Opinión del Ministro de Relaciones Exteriores de Argentina: Treinta años del Mercado Común del Sur (MERCOSUR)

(MARRUECOS DIPLOMATIQUE publica en exclusiva una importante columna del señor Felipe Solá, Ministro de Relaciones Exteriores, Comercio Internacional y Culto de la República Argentina con motivo del 30 aniversario del Tratado de Asunción.)

Por el ministro Felipe Solá

Por el Tratado de Asunción, en 1991, Argentina, Brasil, Paraguay y Uruguay fundaron el Mercado Común del Sur (MERCOSUR). Este bloque es un logro histórico en la región y una de las etapas fundamentales de la integración económica latinoamericana. Fue diseñado para superar la lógica anterior de rivalidad entre países e iniciar una dinámica de cooperación.

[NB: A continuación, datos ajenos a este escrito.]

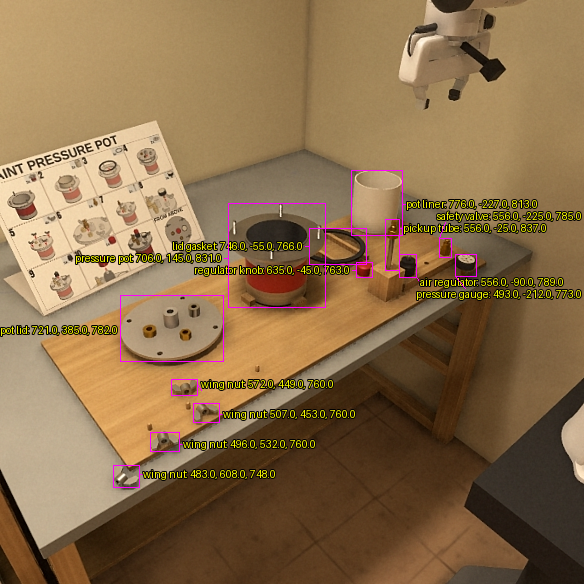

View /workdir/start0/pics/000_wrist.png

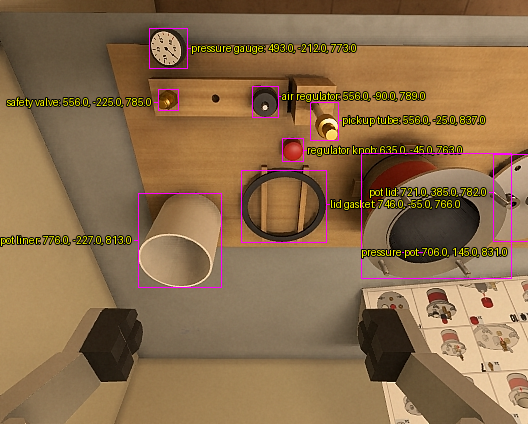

Con casi 300 millones de habitantes y una superficie de unos 15 millones de kilómetros cuadrados (50% más grande que el continente europeo y casi el tamaño de Rusia), el MERCOSUR es conocido por su gran potencial en términos de recursos naturales y alimentos. El bloque exporta el 63% de la soja del mundo, es el mayor exportador mundial de carne de res y pollo, maíz, café y hierro. También es el octavo fabricante de automóviles más grande del mundo. Su PIB alcanzó los $ 4.467 mil millones en 2019 (medido por paridad de poder adquisitivo), colocándolo en el quinto lugar en general como la economía más grande del mundo (según la base de datos Outlook). Economía mundial del FMI, 2014).

Si bien los objetivos explícitos de la fundación del MERCOSUR fueron económicos y comerciales, el bloque juega un papel importante en el fortalecimiento de la democracia y la eliminación de conflictos. La paz es una condición necesaria para el desarrollo, y la integración regional siempre ha sido una herramienta clave para fortalecer nuestra región como un espacio de paz y cooperación, libre de conflictos armados.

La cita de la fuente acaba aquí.